Не думая вникать в заводскую жизнь, Инна пристрастилась к посещению домен. Обычно она не закапывалась в технические подробности, предпочитая им познание мира человеческих отношений. И теперь она придерживалась того же убеждения. Сравните дотошные описания работы и поведения электрического оборудования, сделанные Антоном Готовцевым, и ее скользяще поверхностный интерес к принципу действия литейной машины. Ее сознание зафиксировало, что отливка «лотосов» совершается в вакууме, но посредством чего достигается в машине вакуум, не поинтересовалась.

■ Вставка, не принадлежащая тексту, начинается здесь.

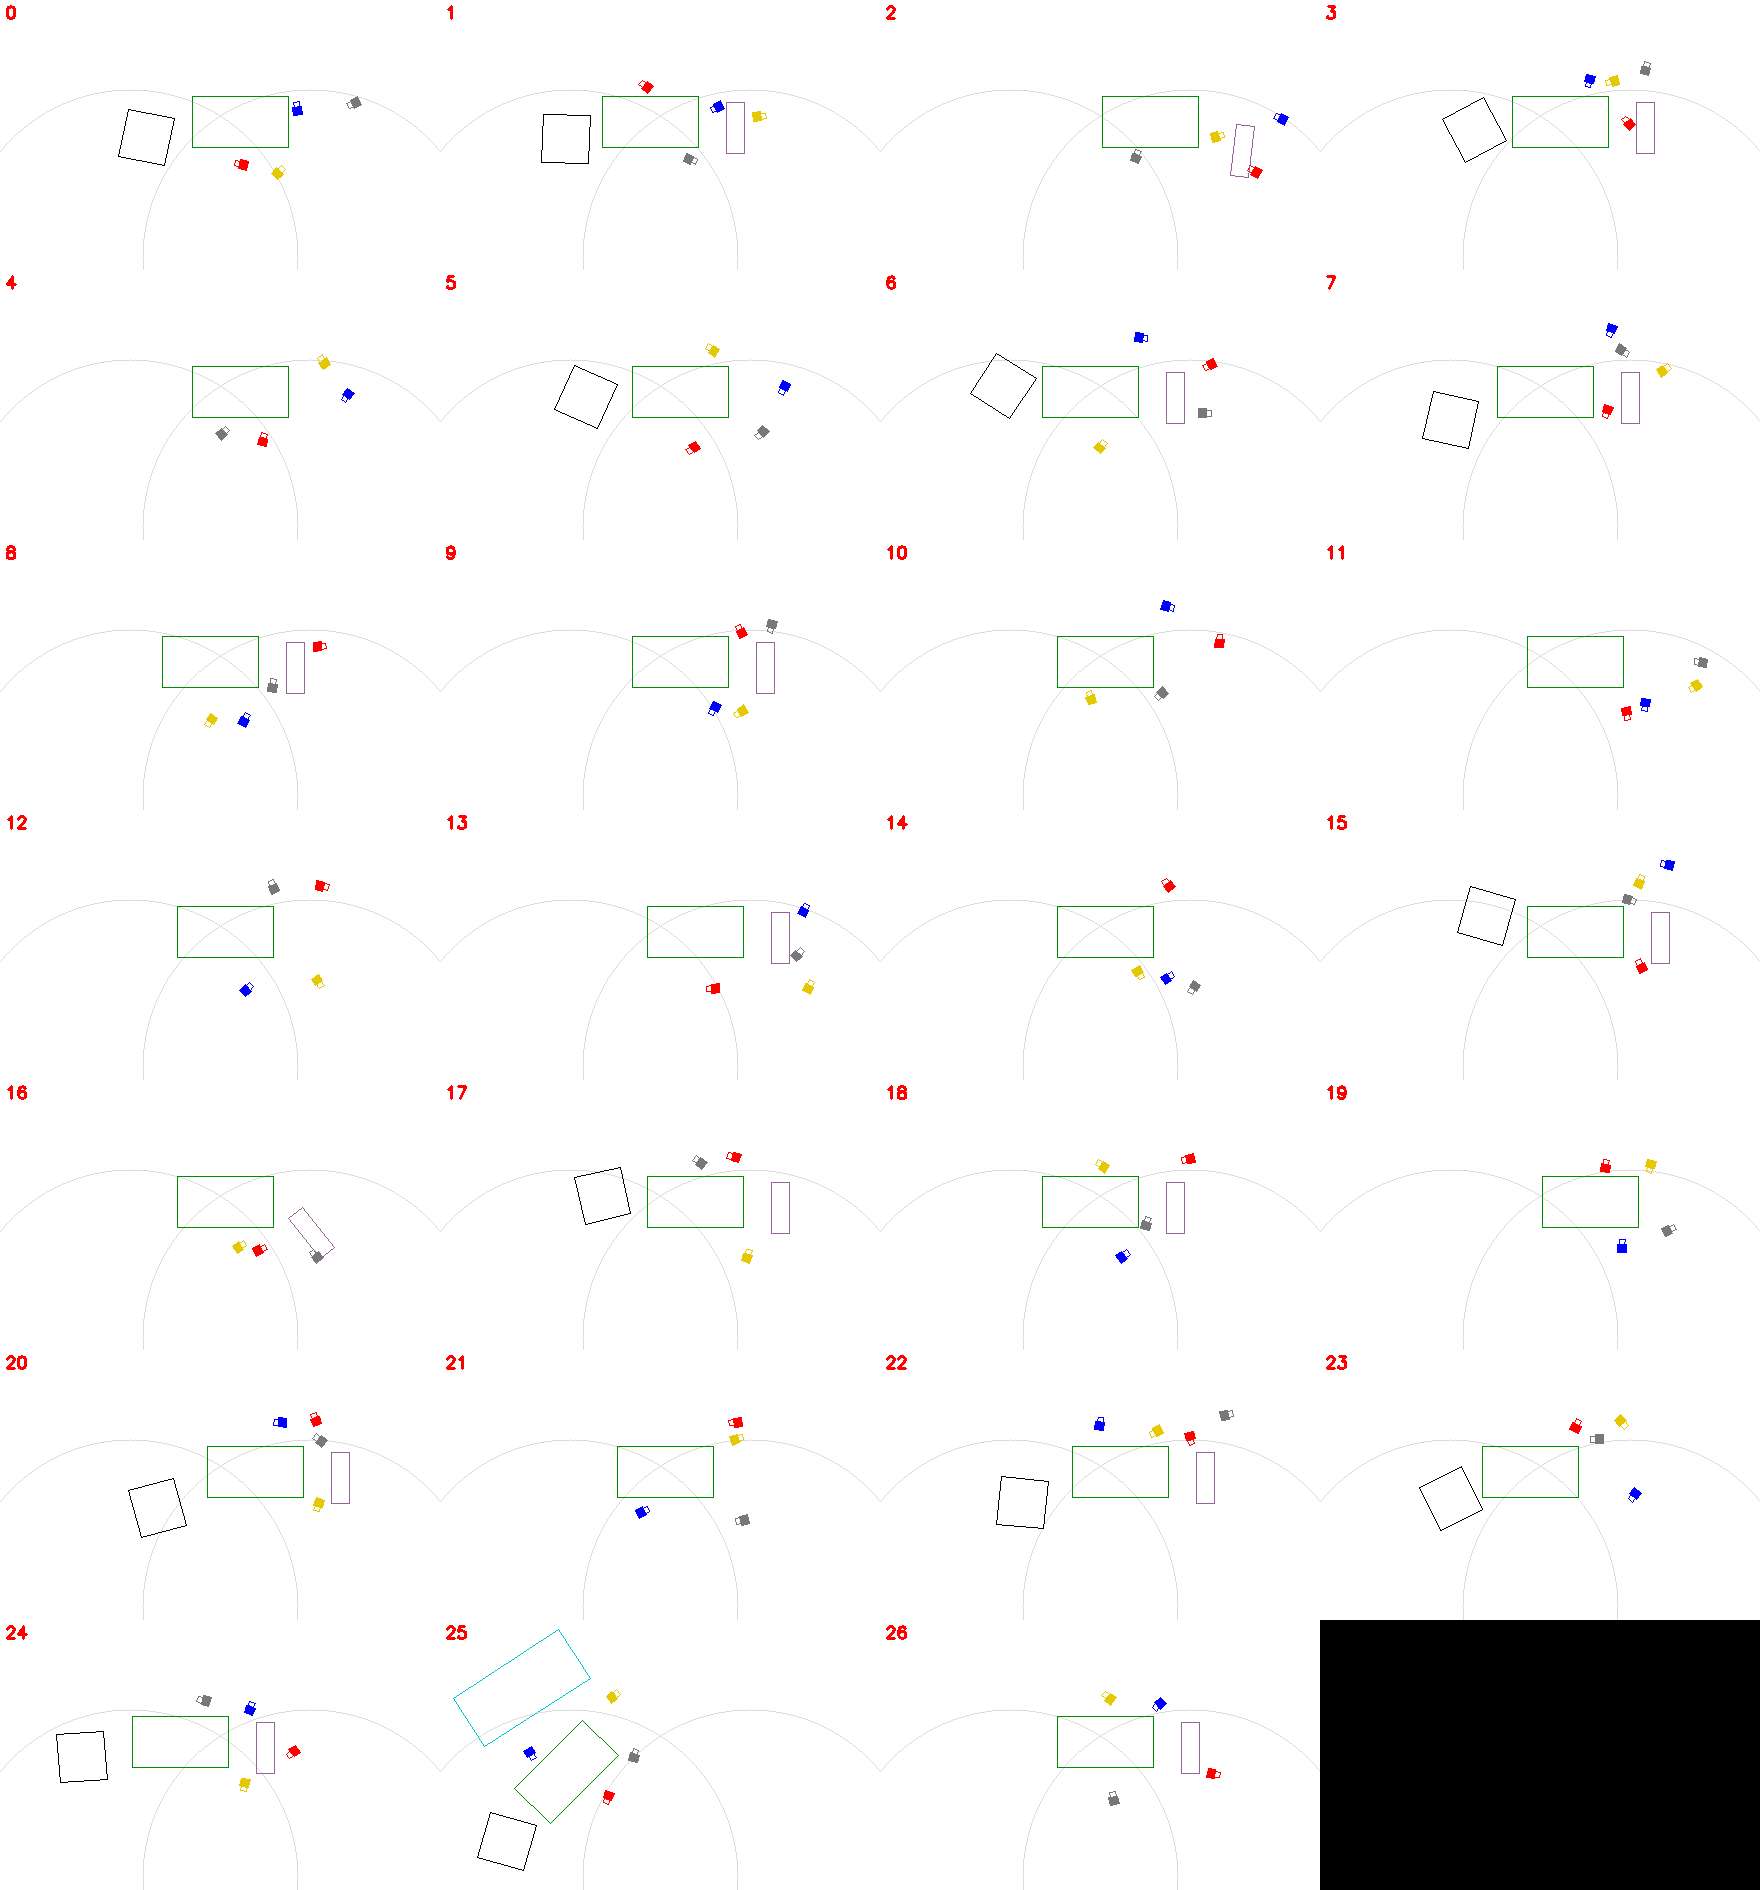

По ее вкусу к литературному языку, такие слова, как «вакуум», — сор, изобразительная чистота русской прозы не просвечивает сквозь них, как родниковая вода сквозь мусор, пятна мазута, смолы, автола, радужную бензиновую пленку.
Но тогда она начала закапываться в технологию, да и то потому, что в основе ее таилась красота. Понятие об этой красоте внушил ей Антон, сопровождавший ее на заводе. Она восхищалась оранжевыми каплями, которые выпрыскивали из себя прядающую длинную бахрому. Он осадил ее: нет причины для восторга, чугун выдается холодный, судя по кремовато-желтому дымку, который тоже вот-вот вызовет ее ахи, серы в чугуне свежей плавки может быть столько, что его признают некондиционным. Зато Антон заставлял ее восхищаться с собой, когда чугун катился по канаве белый и над ним, тоже выпрыскиваемые, толклись меленькие синие искорки. Стало быть, чугун горячий, отменный, мартеновцы с удовольствием зальют его в печи и с меньшими затратами тепла, сил, нервов, а также быстрей, чем обычно, сварят превосходную сталь.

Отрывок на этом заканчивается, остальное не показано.